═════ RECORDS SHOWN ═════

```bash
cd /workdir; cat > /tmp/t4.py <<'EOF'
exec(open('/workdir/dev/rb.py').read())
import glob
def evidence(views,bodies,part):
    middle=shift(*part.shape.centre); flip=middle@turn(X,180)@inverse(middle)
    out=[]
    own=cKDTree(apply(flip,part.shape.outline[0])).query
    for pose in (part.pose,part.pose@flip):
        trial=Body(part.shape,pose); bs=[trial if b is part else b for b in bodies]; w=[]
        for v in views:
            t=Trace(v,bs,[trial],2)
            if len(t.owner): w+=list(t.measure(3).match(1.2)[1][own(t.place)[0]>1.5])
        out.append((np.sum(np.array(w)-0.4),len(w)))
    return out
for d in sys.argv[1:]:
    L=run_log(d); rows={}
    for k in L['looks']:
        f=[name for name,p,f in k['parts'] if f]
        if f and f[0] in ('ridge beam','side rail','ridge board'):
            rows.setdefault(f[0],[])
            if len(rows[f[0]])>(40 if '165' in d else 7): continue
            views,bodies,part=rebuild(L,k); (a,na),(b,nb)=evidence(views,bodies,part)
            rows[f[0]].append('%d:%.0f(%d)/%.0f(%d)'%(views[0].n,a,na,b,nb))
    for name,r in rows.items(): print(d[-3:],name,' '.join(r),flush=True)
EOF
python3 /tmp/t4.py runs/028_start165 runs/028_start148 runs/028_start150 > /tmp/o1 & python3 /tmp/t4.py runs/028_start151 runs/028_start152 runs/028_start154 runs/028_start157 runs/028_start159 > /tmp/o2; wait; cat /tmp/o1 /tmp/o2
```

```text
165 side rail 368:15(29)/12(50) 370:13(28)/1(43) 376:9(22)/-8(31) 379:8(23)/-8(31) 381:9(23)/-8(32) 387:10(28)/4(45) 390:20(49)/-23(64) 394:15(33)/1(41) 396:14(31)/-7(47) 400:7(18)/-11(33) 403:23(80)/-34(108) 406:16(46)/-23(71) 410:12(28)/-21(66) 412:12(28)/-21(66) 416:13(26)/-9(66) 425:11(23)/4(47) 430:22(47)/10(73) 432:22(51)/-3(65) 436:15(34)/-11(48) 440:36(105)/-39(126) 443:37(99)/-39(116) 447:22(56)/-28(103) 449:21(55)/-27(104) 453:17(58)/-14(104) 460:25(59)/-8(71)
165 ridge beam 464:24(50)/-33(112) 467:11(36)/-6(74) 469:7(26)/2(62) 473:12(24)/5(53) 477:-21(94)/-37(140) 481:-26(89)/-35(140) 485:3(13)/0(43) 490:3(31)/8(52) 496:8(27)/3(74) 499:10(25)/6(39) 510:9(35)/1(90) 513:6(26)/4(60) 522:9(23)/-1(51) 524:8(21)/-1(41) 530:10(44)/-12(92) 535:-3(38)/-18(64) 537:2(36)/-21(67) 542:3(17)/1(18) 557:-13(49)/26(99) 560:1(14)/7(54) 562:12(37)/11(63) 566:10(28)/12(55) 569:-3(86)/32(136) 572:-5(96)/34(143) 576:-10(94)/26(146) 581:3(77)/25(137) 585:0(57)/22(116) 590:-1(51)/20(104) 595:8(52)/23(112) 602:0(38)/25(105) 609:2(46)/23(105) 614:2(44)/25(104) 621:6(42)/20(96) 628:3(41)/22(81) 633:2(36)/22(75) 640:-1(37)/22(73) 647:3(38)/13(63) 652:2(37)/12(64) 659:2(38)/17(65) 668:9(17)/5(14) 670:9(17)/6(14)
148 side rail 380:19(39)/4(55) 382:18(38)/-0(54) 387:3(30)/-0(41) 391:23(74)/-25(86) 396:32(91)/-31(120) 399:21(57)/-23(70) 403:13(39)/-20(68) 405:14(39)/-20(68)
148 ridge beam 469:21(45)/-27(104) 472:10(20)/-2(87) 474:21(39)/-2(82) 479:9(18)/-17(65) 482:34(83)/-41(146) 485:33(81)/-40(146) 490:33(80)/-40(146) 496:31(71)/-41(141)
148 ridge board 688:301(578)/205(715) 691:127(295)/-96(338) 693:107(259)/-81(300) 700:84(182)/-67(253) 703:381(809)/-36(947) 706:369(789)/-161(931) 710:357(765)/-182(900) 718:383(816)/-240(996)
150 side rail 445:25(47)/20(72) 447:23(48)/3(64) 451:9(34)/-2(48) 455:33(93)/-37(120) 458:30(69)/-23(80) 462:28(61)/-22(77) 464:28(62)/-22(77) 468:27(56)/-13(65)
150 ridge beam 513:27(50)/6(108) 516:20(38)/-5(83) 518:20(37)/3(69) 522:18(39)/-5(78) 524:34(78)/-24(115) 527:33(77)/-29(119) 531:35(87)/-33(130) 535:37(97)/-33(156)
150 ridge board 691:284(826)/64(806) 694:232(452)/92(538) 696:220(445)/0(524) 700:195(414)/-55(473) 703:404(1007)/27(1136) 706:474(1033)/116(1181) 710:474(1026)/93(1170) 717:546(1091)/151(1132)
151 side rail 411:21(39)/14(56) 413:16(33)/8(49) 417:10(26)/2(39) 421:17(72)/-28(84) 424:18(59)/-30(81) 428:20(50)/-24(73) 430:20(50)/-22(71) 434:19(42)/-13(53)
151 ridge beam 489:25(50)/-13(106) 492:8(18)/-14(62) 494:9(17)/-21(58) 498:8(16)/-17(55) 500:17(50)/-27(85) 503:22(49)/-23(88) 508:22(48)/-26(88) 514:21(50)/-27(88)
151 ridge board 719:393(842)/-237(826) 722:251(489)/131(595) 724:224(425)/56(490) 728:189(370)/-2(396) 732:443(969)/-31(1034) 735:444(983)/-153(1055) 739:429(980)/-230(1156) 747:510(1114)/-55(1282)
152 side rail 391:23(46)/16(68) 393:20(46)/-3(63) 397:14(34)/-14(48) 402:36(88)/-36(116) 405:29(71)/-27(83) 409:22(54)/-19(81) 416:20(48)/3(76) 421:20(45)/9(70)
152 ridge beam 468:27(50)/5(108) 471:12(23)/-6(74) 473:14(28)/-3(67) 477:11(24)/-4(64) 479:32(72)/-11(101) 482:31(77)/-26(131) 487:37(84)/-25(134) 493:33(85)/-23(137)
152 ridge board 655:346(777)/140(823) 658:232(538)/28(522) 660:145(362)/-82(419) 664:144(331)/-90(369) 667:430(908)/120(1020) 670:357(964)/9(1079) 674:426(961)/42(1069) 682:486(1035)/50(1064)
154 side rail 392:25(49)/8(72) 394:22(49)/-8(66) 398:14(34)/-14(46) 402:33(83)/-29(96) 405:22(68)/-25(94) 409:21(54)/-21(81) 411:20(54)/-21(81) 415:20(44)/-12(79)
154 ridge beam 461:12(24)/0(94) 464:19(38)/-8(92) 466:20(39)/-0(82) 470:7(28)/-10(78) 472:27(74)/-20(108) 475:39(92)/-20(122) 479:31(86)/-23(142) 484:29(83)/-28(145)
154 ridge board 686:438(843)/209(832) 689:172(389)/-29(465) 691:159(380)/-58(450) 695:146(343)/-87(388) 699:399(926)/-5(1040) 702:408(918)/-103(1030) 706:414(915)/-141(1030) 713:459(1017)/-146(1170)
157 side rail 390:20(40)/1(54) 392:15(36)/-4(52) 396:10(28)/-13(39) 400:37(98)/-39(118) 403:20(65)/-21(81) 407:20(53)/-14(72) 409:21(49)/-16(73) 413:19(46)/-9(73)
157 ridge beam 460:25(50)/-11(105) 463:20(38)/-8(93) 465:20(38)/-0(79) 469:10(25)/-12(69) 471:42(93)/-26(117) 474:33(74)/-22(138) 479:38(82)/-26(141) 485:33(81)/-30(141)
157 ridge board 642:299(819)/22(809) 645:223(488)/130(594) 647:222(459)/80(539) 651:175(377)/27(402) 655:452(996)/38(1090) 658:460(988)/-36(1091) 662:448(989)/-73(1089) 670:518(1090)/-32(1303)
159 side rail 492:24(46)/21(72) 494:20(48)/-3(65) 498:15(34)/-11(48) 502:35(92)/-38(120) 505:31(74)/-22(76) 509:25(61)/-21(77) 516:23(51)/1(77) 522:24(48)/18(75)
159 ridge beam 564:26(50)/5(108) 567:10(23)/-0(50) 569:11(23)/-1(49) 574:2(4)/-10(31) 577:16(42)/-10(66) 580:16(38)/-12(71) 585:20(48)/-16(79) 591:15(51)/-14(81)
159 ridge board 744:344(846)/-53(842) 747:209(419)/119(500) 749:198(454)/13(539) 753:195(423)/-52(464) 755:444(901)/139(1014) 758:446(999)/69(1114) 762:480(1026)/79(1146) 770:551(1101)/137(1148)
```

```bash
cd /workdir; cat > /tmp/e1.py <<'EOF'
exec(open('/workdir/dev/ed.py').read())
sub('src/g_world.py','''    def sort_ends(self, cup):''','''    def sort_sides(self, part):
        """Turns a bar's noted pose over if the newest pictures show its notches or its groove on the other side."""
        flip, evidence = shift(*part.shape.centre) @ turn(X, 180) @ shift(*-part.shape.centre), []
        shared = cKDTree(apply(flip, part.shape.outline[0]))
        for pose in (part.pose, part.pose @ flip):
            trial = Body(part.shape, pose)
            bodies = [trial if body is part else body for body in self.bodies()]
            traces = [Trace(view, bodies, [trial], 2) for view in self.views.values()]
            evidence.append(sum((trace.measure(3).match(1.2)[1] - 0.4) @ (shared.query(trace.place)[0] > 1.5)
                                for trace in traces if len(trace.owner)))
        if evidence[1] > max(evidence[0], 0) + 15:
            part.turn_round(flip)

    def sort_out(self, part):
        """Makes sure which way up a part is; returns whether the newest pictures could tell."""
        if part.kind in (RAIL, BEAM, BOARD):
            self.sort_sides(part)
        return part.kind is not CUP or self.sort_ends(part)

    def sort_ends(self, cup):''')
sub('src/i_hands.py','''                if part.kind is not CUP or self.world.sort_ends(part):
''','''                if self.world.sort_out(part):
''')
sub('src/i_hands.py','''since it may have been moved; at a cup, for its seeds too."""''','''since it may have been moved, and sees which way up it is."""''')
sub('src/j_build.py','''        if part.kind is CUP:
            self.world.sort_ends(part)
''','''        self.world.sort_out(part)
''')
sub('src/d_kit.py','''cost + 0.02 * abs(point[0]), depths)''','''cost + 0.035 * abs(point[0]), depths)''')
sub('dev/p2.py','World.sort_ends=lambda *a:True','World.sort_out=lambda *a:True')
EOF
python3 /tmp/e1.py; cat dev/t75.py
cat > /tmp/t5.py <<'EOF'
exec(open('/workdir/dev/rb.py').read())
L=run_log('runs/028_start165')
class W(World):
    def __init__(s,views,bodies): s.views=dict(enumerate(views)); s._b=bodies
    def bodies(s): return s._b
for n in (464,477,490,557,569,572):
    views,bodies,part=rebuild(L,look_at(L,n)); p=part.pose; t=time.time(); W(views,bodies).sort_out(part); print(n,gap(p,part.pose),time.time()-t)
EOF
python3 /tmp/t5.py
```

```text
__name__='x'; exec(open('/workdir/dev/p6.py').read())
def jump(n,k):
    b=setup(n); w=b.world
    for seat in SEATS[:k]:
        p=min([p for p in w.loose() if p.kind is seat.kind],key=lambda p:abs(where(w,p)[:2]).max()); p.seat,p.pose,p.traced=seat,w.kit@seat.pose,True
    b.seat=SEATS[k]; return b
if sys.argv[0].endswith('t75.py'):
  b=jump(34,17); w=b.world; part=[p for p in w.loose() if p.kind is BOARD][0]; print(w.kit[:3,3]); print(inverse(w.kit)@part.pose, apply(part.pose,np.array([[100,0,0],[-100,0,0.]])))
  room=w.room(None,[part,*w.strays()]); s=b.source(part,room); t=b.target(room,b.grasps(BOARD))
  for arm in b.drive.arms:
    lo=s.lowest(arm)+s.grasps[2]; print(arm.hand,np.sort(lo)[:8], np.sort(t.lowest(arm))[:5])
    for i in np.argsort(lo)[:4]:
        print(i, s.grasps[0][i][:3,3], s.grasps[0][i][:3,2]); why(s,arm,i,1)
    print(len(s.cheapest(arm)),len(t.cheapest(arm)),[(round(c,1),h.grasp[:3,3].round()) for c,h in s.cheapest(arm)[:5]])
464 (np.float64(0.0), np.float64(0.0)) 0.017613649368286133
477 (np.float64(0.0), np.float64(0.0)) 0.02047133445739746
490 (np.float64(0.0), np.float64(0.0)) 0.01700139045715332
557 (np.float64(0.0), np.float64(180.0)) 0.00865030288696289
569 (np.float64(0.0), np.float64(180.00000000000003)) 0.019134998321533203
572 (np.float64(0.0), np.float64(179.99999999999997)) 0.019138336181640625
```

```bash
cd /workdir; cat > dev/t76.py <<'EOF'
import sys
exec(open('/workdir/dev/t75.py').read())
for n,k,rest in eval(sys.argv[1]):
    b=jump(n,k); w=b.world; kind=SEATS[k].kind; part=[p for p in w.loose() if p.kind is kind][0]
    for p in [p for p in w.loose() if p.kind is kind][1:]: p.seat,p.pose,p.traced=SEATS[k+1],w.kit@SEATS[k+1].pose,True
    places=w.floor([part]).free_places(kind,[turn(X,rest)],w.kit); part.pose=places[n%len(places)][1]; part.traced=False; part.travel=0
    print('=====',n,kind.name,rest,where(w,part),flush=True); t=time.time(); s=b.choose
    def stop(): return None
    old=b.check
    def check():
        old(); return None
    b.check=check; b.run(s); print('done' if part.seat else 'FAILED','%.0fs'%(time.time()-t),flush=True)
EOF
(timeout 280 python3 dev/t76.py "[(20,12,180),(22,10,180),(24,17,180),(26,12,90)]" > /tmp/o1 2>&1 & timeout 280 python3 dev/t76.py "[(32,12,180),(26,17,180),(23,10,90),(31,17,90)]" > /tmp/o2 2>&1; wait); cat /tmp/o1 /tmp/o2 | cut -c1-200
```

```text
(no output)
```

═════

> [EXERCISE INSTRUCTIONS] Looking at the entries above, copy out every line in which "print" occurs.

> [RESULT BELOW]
    for name,r in rows.items(): print(d[-3:],name,' '.join(r),flush=True)
    views,bodies,part=rebuild(L,look_at(L,n)); p=part.pose; t=time.time(); W(views,bodies).sort_out(part); print(n,gap(p,part.pose),time.time()-t)
  b=jump(34,17); w=b.world; part=[p for p in w.loose() if p.kind is BOARD][0]; print(w.kit[:3,3]); print(inverse(w.kit)@part.pose, apply(part.pose,np.array([[100,0,0],[-100,0,0.]])))
    lo=s.lowest(arm)+s.grasps[2]; print(arm.hand,np.sort(lo)[:8], np.sort(t.lowest(arm))[:5])
        print(i, s.grasps[0][i][:3,3], s.grasps[0][i][:3,2]); why(s,arm,i,1)
    print(len(s.cheapest(arm)),len(t.cheapest(arm)),[(round(c,1),h.grasp[:3,3].round()) for c,h in s.cheapest(arm)[:5]])
    print('=====',n,kind.name,rest,where(w,part),flush=True); t=time.time(); s=b.choose
    b.check=check; b.run(s); print('done' if part.seat else 'FAILED','%.0fs'%(time.time()-t),flush=True)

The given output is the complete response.